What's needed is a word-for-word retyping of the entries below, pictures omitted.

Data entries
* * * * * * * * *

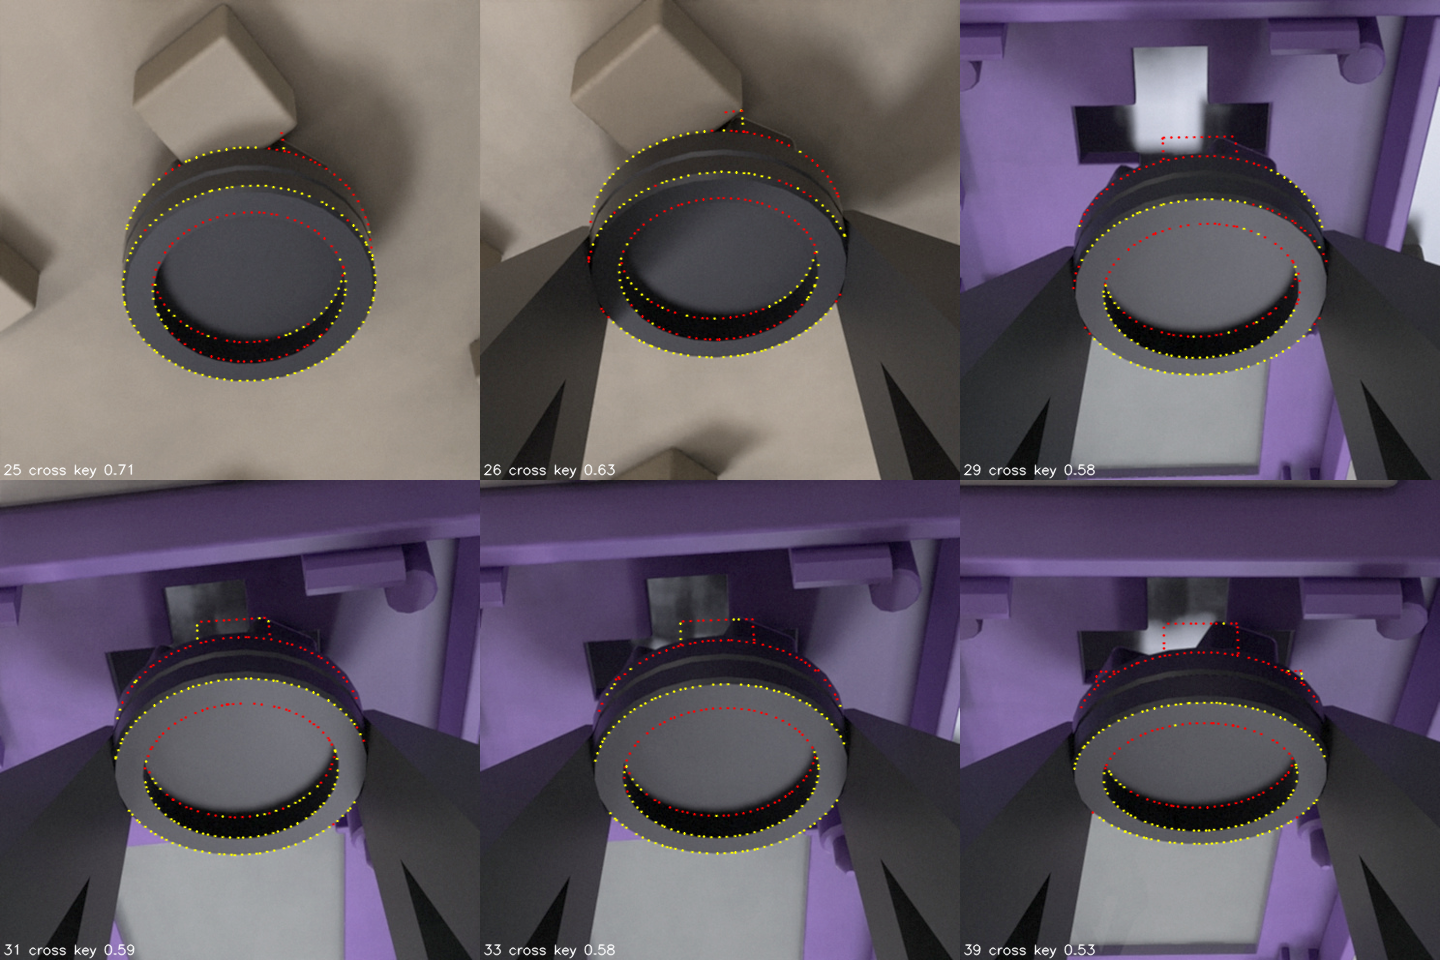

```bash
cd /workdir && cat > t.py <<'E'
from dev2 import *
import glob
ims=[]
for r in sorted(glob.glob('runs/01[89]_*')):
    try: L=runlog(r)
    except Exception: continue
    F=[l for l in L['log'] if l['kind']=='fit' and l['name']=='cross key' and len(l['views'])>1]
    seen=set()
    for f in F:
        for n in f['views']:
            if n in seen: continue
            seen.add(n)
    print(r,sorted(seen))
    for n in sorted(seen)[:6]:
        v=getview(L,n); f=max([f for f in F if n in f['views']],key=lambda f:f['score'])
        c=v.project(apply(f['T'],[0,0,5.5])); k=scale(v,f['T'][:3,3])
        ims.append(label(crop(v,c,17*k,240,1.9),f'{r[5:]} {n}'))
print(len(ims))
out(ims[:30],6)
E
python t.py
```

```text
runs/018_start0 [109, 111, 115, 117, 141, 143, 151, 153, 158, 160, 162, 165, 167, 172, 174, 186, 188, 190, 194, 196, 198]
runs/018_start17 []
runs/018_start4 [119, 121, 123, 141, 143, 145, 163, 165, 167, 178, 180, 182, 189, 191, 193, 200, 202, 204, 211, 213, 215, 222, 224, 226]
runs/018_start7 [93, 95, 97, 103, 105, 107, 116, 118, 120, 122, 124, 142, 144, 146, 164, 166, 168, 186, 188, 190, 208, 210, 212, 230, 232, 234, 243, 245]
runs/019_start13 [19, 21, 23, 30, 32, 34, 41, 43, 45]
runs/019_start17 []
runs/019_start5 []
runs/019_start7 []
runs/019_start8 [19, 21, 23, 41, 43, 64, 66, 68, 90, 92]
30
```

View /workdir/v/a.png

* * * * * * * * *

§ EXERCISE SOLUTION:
```bash
cd /workdir && cat > t.py <<'E'
from dev2 import *
import glob
ims=[]
for r in sorted(glob.glob('runs/01[89]_*')):
    try: L=runlog(r)
    except Exception: continue
    F=[l for l in L['log'] if l['kind']=='fit' and l['name']=='cross key' and len(l['views'])>1]
    seen=set()
    for f in F:
        for n in f['views']:
            if n in seen: continue
            seen.add(n)
    print(r,sorted(seen))
    for n in sorted(seen)[:6]:
        v=getview(L,n); f=max([f for f in F if n in f['views']],key=lambda f:f['score'])
        c=v.project(apply(f['T'],[0,0,5.5])); k=scale(v,f['T'][:3,3])
        ims.append(label(crop(v,c,17*k,240,1.9),f'{r[5:]} {n}'))
print(len(ims))
out(ims[:30],6)
E
python t.py
```

```text
runs/018_start0 [109, 111, 115, 117, 141, 143, 151, 153, 158, 160, 162, 165, 167, 172, 174, 186, 188, 190, 194, 196, 198]
runs/018_start17 []
runs/018_start4 [119, 121, 123, 141, 143, 145, 163, 165, 167, 178, 180, 182, 189, 191, 193, 200, 202, 204, 211, 213, 215, 222, 224, 226]
runs/018_start7 [93, 95, 97, 103, 105, 107, 116, 118, 120, 122, 124, 142, 144, 146, 164, 166, 168, 186, 188, 190, 208, 210, 212, 230, 232, 234, 243, 245]
runs/019_start13 [19, 21, 23, 30, 32, 34, 41, 43, 45]
runs/019_start17 []
runs/019_start5 []
runs/019_start7 []
runs/019_start8 [19, 21, 23, 41, 43, 64, 66, 68, 90, 92]
30
```

View /workdir/v/a.png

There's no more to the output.